A cook from Kutch in Norway

THE SHARAD BAUG HOMESTAY is in the extensive, luxuriant, verdant grounds of the Sharad Baug Palace. Badly damaged in the 2001 earthquake, the palace is a short walk from the excellent homestay. This accommodation is owned and run by members of the royal family of the former Kingdom of Kutch.

Close to the homestay in the middle of a field, there is another ruined edifice. This was formerly used as a guesthouse by important guests of the ruler, the Maharao. For some time, the poet Dara Shiko (1615-1659) hid from his brother (the future emperor Aurangzeb) in this building.

Near the ruined palace, there is a building, which was the last Maharao of Kutch’s sitting room and dining hall. Now, the building houses a small museum filled with exhibits relating to the royal Jadeja family. Amongst these, there are several items connected with the last ruler of independent Kutch when he spent some time in Norway.

After Kutch had joined India soon after 1947, its last Maharao, Madansinhji (1909-1991), was appointed India’s ambassador to Norway. There are photographs relating to his stay in Norway in the museum. There is also a Christmas card in Norwegian and a certificate issued by the Oslo Tennis Club. He served in Norway between 1957 and 1960.

While in Norway, Madansinhji was served by his chef from Bhuj, a member of the Yadav family. For many generations, the Yadavs have been chefs, specialising in non-veg food.

When we first visited Bhuj, in 2018, we were recommended to eat in a simple, small restaurant in the bazaar of Bhuj. Named Shivam Daining (sic), it serves very tasty pure vegetarian food. We returned to eat there several times during our recent (January 2023) stay in Bhuj. While chatting with its chef and his relatives, we learned that the man who produces the excellent food is a grandson of the Mr Yadav, who cooked for Madansinhji in Norway. Although the family have a tradition of cooking meat and fish, they do not offer it at Shivams because they rightly feel that there is little demand for non-veg food in the mainly vegetarian city of Bhuj.
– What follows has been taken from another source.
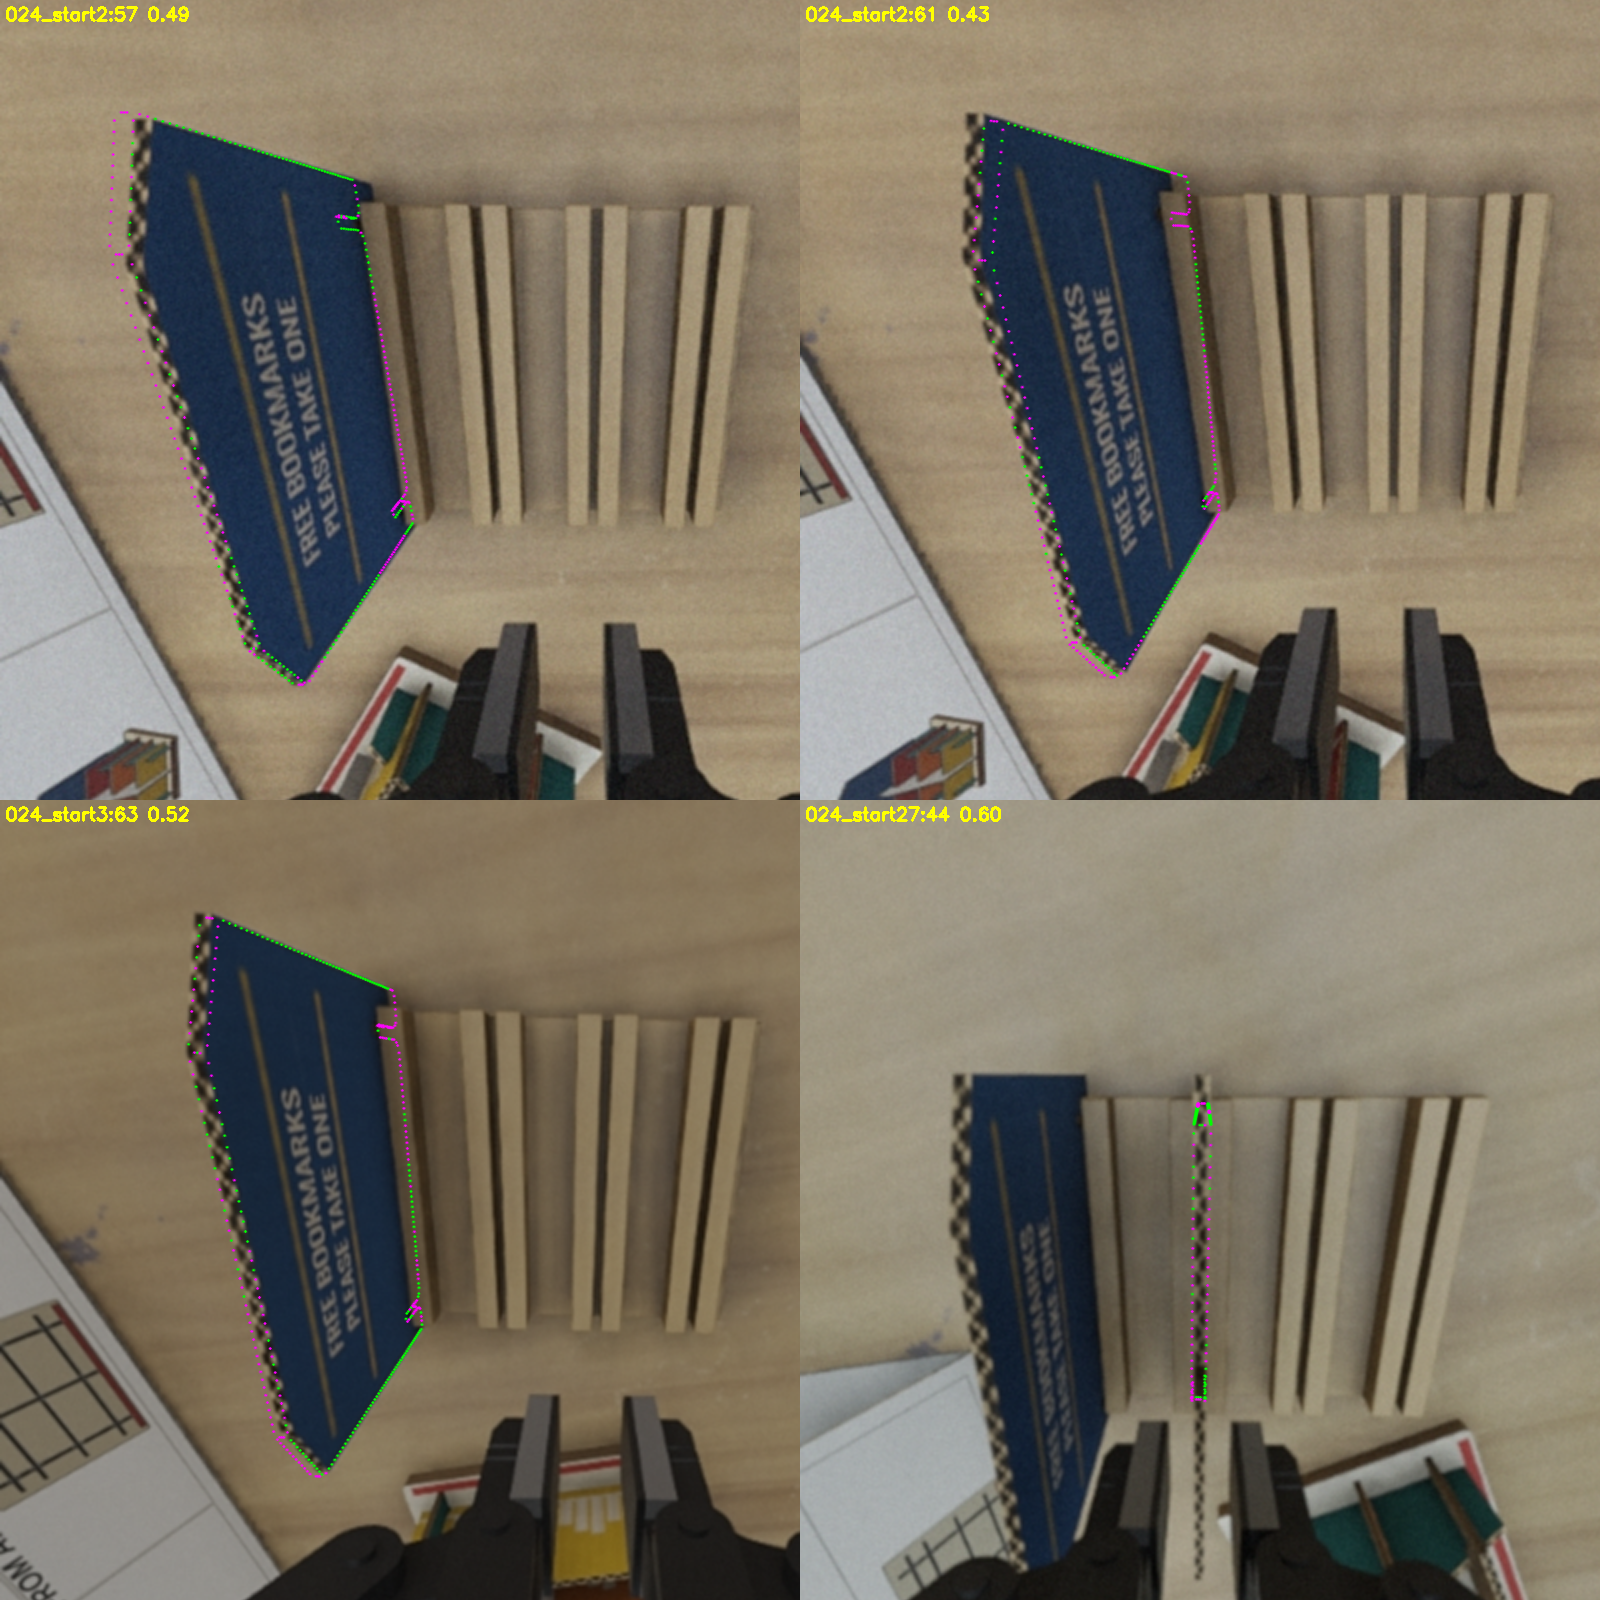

Without knowing it when I booked the Sharad Baug homestay, it turned out that it and one of our favourite restaurants in Bhuj had at least one common connection, and that is Norway.

St Johns Wood and the Crimea

THROUGHOUT MY LIFE, I have been visiting or passing through St Johns Wood in north London. I have often noticed a street called Woronzow Road. It lies between Primrose Hill and St Johns Wood Underground Station. Whenever I have seen this road, I have wondered about the name ‘Woronzow’, but uncharacteristically I have always been too lazy to find out anything about it.

Recently, we visited Wilton House in Wiltshire, not far from the city of Salisbury. Home to the Herberts, the Earls of Pembroke, for many centuries, this is a wonderful place to visit, to see its gardens, the house itself and the outstanding collection of old master paintings within it. The decoration of the rooms that we saw is superb and is kept in good condition by the house’s present occupants, the family of the current, the 17th, Earl of Pembroke. It was whilst visiting this splendid country seat that my ears pricked up hearing the guide mention the name ‘Worontzow’.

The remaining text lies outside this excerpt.